Oncotarget. 2017 Apr 29;:
Authors: Men T, Yu C, Wang D, Liu F, Li J, Qi X, Yang C, Jiang W, Wei X, Li X, Wang B, Mi J, Tian G
Abstract
This study purported to investigate the impact of interleukin-10 (IL-10) gene 4 polymorphisms (-1082G>A, -819T>C, -592A>C and 210T>C) on peripheral blood IL-10 variation and prostate cancer (PCa) risk, with a special consideration given to various origins of between-study heterogeneity. 2 researchers independently fulfilled literature retrieval, quality assessment and information collection. Sub-grouped analyses per ethnicity, continent, design type, control source, genotyping procedure, genotype validation, age-matched status, study sample size, quality score and controls' mean age were conducted, respectively. Total 17 unduplicated studies (patients/controls: 7561/8101) were assessable for PCa risk, and 4 unduplicated studies (1189 subjects) for peripheral blood IL-10 variation. Pooling all assessable studies identified a marginally significant association between the -1082A allele and increased PCa risk (odds ratio (OR)=1.10, 95% confidence interval [CI]: 1.00 to 1.21) (Heterogeneity I2=64.3%), and no significance was detected in sub-grouped analyses of this polymorphism.
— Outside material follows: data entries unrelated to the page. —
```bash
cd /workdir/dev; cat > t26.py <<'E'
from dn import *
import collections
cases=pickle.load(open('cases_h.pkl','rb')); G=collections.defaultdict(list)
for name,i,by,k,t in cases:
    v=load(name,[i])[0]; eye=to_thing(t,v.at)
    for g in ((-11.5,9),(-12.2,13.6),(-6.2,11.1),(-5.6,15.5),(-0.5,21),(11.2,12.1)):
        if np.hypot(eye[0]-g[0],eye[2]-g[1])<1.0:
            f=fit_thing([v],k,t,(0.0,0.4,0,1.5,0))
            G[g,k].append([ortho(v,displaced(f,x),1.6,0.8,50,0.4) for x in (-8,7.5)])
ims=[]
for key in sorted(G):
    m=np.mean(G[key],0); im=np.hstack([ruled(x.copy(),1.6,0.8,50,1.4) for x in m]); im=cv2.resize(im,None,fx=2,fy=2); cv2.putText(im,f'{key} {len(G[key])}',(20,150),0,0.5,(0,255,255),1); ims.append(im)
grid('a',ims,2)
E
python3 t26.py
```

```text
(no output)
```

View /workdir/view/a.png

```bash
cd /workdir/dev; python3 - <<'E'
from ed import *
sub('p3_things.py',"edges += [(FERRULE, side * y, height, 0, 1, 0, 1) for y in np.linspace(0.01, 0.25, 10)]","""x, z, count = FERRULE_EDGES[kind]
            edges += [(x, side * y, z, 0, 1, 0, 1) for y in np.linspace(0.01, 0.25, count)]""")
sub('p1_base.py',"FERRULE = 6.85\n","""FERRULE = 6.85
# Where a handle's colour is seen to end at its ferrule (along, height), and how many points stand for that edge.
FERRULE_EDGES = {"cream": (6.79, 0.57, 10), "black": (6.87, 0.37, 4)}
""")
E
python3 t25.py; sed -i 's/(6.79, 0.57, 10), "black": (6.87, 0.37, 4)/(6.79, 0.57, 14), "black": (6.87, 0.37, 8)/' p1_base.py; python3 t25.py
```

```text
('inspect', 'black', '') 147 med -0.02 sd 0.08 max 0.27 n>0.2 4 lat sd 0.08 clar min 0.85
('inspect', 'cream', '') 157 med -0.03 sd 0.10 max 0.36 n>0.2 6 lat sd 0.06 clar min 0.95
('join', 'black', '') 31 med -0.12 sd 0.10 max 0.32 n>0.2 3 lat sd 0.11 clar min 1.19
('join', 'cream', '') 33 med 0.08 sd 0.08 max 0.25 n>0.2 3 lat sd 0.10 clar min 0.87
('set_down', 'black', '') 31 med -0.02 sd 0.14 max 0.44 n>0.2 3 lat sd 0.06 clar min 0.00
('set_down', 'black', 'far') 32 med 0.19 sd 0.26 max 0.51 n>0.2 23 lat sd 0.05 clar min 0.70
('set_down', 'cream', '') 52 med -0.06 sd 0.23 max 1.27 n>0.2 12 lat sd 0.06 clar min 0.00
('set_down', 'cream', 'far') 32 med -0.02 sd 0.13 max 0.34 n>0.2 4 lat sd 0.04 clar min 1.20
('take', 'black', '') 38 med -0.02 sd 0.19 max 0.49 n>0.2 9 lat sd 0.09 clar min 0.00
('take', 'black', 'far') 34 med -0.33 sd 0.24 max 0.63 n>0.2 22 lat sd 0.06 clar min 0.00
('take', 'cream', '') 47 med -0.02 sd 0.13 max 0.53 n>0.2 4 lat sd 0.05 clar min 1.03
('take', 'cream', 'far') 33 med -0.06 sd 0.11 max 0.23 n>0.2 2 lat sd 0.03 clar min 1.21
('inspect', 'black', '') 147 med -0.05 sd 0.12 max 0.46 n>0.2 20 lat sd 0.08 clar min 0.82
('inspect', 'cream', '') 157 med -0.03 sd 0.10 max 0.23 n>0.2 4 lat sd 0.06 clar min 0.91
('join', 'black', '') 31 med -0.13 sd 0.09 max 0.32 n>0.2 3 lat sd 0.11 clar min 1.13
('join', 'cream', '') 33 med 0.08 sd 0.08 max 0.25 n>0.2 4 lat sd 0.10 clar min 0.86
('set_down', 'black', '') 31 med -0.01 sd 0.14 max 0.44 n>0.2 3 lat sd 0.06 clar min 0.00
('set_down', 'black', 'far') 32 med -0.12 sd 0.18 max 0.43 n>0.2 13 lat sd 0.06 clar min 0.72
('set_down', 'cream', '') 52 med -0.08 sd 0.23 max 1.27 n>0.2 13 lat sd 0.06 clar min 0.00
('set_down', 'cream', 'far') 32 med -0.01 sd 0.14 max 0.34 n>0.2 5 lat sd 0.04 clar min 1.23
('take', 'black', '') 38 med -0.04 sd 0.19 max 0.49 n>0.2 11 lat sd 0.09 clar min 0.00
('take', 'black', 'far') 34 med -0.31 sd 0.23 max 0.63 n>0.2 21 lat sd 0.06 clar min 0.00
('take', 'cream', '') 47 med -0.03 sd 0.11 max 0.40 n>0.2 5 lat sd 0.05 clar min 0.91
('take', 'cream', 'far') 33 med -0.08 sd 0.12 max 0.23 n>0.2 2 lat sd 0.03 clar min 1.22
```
Contrastingly, the -592C allele was significantly associated with reduced PCa risk in both prospective (OR=0.85, 95% CI: 0.77 to 0.95) and population-based (OR=0.92, 95% CI: 0.84 to 1.00) studies (Heterogeneity I2=0.0% and 18.1%). Moreover, carriers of combined -592CA/CC genotypes had a significant higher level of peripheral blood IL-10 than the -592AA genotype carriers (weighted mean difference=0.45 and 0.54 mg/dL, 95% CI: 0.23 to 0.67 and 0.30 to 0.39). The above comparisons possessed a low probability of publication bias. In sum, our findings suggested that IL-10 gene -592A>C polymorphism may represent a promising candidate locus for the occurrence of PCa, and further signified a contributing role of this polymorphism in prostate carcinogenesis.